Middle East turmoil dents UK house prices as Halifax reports 0.5% dip

UK property prices recorded their first monthly fall of the year in March, with a 0.5% drop halting the early 2026 momentum in the housing market. The average house price slipped from £301,151 in February to £299,677, according to the latest data from Halifax.
The lender attributed the reversal directly to heightened geopolitical instability, specifically the conflict between the US and Iran. Amanda Bryden, head of mortgages at Halifax, said the slowdown “reflects the wide uncertainty regarding the conflict in the Middle East,” which has altered the financial landscape for prospective buyers.
From global conflict to local mortgages
The chain reaction from battlefield to front door is rooted in commodity markets. The effective closure of the Strait of Hormuz since the war began in February led to surges in the price of oil, gas, and fertiliser. This, according to Halifax, stoked fears that inflation could accelerate again, which in turn pushed up market expectations for future interest rates.
These revised expectations fed directly into mortgage pricing. “Concerns about higher energy prices have pushed up inflation expectations, which in turn led to a rise in mortgage rates,” explained Bryden.

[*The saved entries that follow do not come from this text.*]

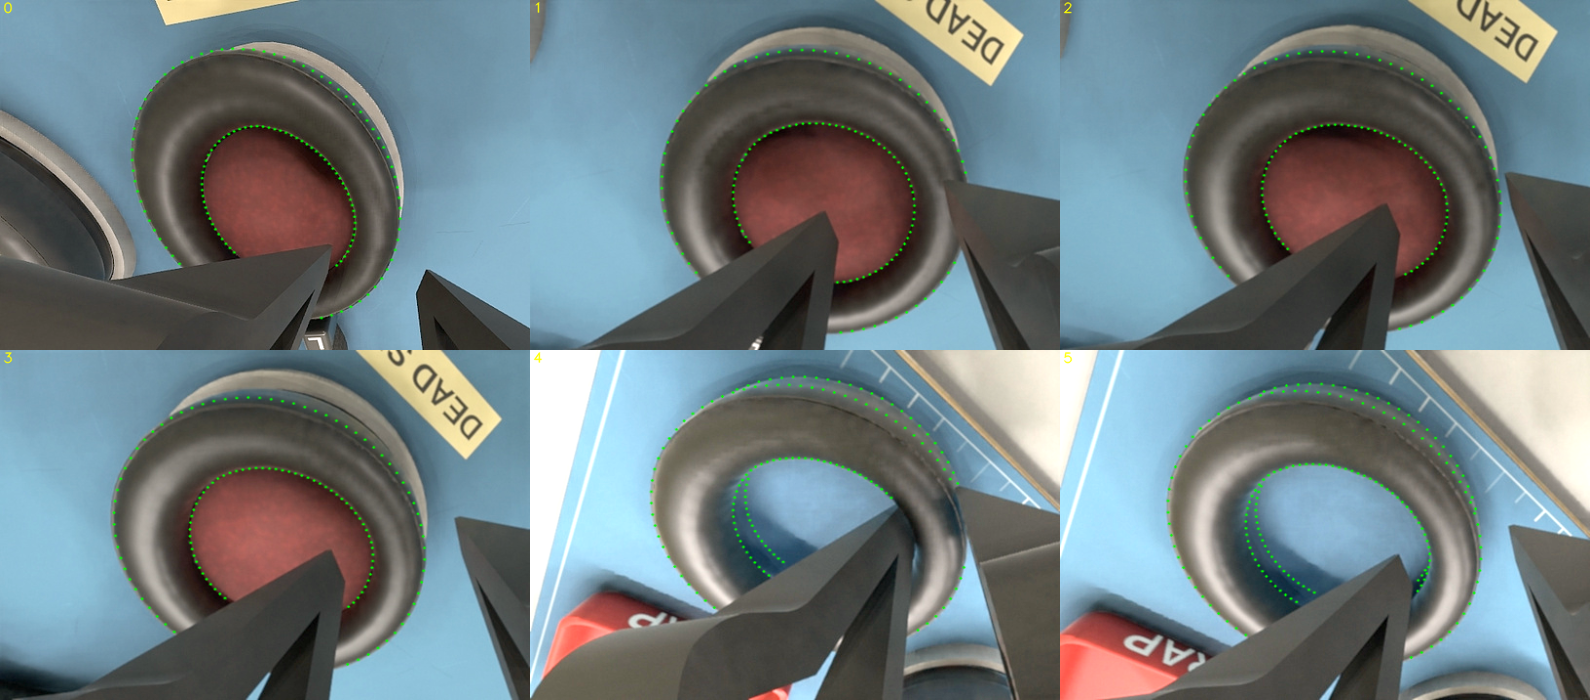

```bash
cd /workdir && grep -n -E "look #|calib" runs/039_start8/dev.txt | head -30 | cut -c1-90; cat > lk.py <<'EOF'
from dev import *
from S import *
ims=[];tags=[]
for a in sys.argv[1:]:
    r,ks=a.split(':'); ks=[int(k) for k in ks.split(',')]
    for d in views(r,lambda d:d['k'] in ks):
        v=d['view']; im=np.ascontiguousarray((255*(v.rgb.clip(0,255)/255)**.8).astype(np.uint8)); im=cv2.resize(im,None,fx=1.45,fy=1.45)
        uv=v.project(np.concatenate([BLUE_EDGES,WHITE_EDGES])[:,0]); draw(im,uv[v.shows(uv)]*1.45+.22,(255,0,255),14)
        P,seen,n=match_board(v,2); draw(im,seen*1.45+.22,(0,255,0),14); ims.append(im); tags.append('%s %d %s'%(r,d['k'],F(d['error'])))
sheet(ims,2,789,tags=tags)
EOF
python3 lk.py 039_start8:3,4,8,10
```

This dynamic reduced confidence that the Bank of England would cut interest rates this year, dampening buyer sentiment and spending power.
Karen Noye, a mortgage expert at wealth management firm Quilter, emphasised that the March data is a critical early indicator. “March is the first full month in which the conflict in Iran fed through into UK mortgage pricing,” she said, making this “an important early test of how higher borrowing costs are starting to affect the housing market.”
A divided market: North rises as South falls
The slowdown was not felt evenly across the country, with a clear north-south divide evident in the annual figures. The pace of annual house price growth decelerated from 1.2% in February to 0.8% in March, masking stark regional contrasts.
The South East of England, where average values are highest, recorded an annual fall of 1.9%, taking the average price to £383,573. London prices fell by 1.2% over the year to £536,751. The East Midlands and South West also saw modest annual declines of 0.6%.
In contrast, northern regions and the devolved nations showed robust growth, buoyed by more affordable prices. Northern Ireland continued to lead the UK, with house prices surging 8.7% annually to an average of £224,809. Scotland saw a 4.4% increase (£222,716), while the North East of England recorded a 5% rise (£184,119) and the North West grew by 3.1% (£247,442). Wales and the West Midlands also posted annual growth of 1.6% and 1.7% respectively.
Mortgage outlook hinges on fragile ceasefire
The immediate future for mortgage rates and housing activity remains tightly bound to events in the Middle East. A two-week conditional ceasefire agreed between the US and Iran on 7 April prompted a plunge in oil prices and a rise in stocks, offering a glimpse of potential stability.
Adam French, head of consumer finance at data firm Moneyfactscompare, said that easing tensions would push down expectations for future interest rate rises, taking “immediate upward pressure off mortgage rates”. However, he cautioned that rates “are likely to remain higher for some time yet”.
French pointed to ongoing market volatility as a key constraint. “The volatility of the conflict can quickly move markets, which may leave many lenders cautious about making any sudden moves,” he noted. While a sustained ceasefire could allow the mortgage market to stabilise and rates to edge lower, the prevailing expectation is for a pause or slowdown in increases rather than any sharp decline in borrowing costs. The lingering impact of the Strait of Hormuz closure on energy prices is also likely to influence the housing market for months to come.